Das Ausnahmekontingent werde derzeit bereits zu einem großen Teil von der in der Praxis für Kreditnehmer essenziellen Finanzierungsform, der Zwischenfinanzierung, belastet. "Mehr als ein Drittel des den Banken zur Verfügung stehenden Ausnahmekontingentes muss allein für Zwischenfinanzierungen verwendet werden." Denn zur Besicherung des Neukaufs, dürfe eine noch bewohnte Immobilie nicht als Sicherheit herangezogen werden, auch wenn diese zeitnah wieder verkauft werden soll und in diesem Ausmaß den Kredit mindert. Die kurzfristige Zwischenfinanzierung bis zum Verkauf der bestehenden Wohnung "rechnet undifferenziert in die Kennzahlen". Banken müssten aktuell den vollen Kreditbetrag für die neue Immobilie - ohne Abzug des Werts der aktuellen Wohnung - in ihr Ausnahmekontingent nehmen, so die Kritik seitens der Banken.

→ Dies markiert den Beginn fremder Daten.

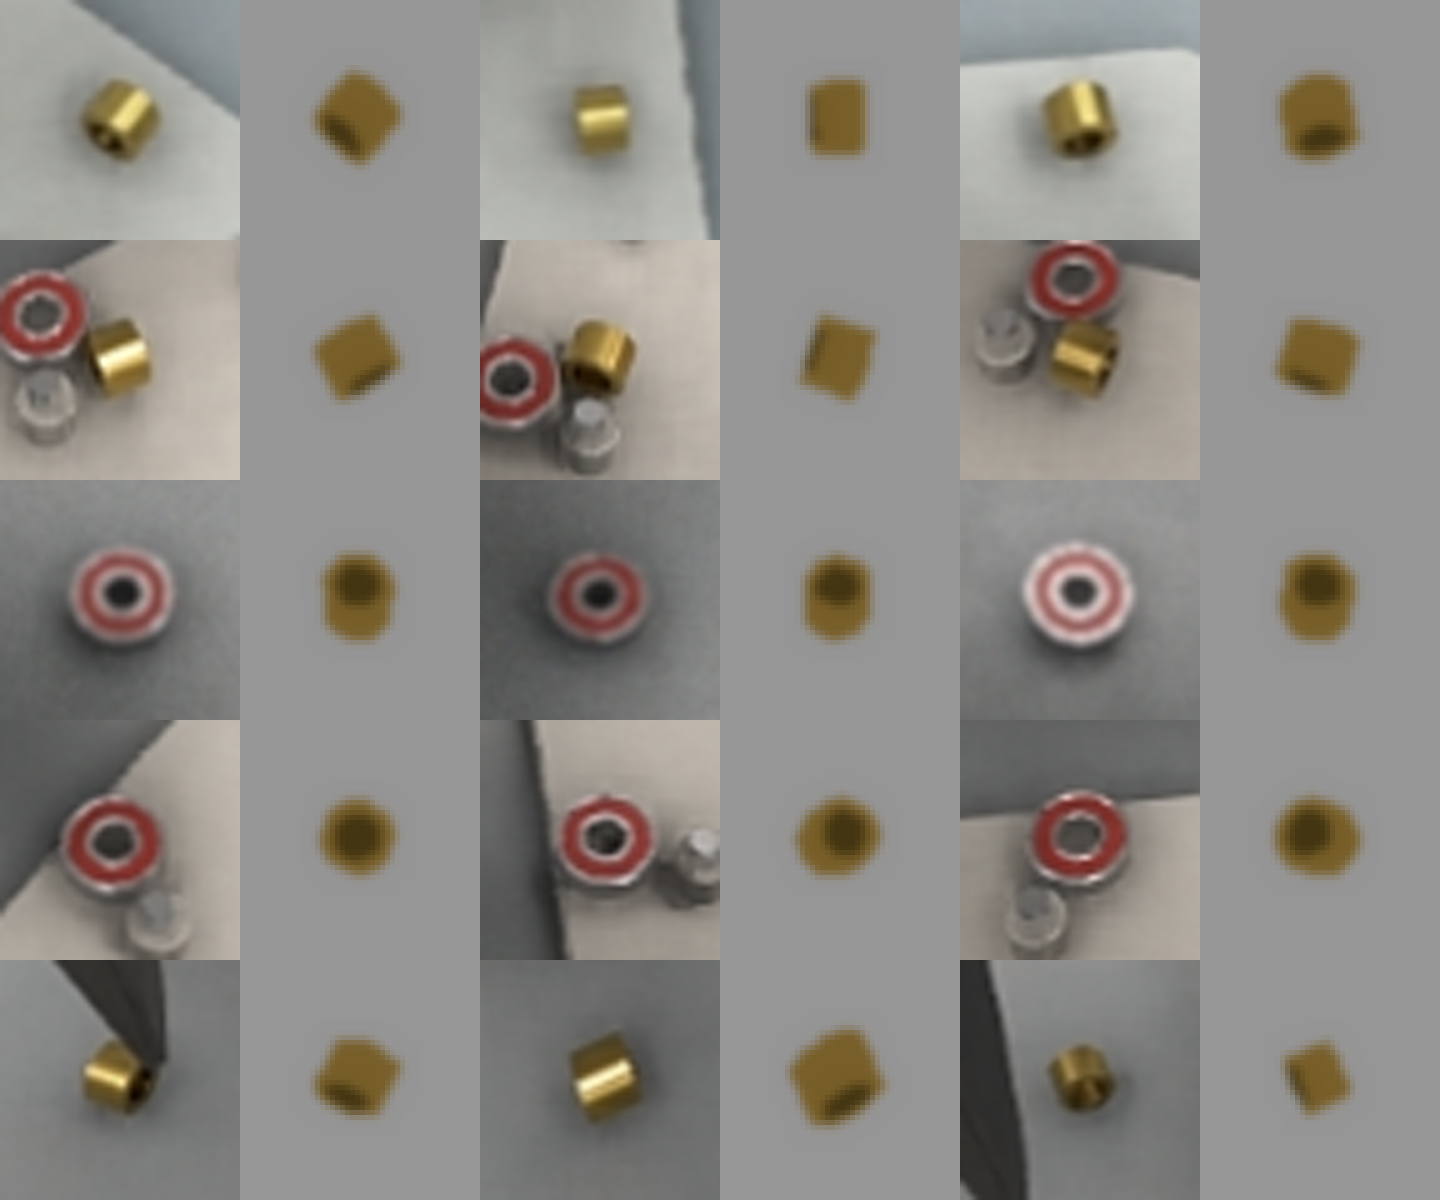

"Die Anschaffung eines Eigenheims soll leistbar sein und es jungen Menschen ermöglichen, Eigentum zu begründen. Dazu bekennt sich auch die Bundesregierung in ihrem Programm klar. Die verschärften Bedingungen bei der Kreditvergabe stehen dem allerdings entgegen", kritisierte ÖVP-Nationalratsabgeordneter Nico Marchetti am Donnerstag in einer Aussendung.
Der stellvertretende Landesobmann der Freiheitlichen Wirtschaft Niederösterreich, Michael Sommer, forderte "die rasche Aussetzung der FMA-Richtlinie". Gerade in Zeiten der steigenden Zinsen und damit steigenden Kreditraten sei eine starre Grenze mit 40 Prozent fehl am Platz. "Mit steigenden Zinsen werden die Kredite teurer und für immer mehr Menschen unmöglich zu bekommen." Die 40-Prozent-Grenze muss temporär ausgesetzt werden, "damit Österreicher wieder Kredite erhalten und die Einnahmen der Bauunternehmen gesichert sind".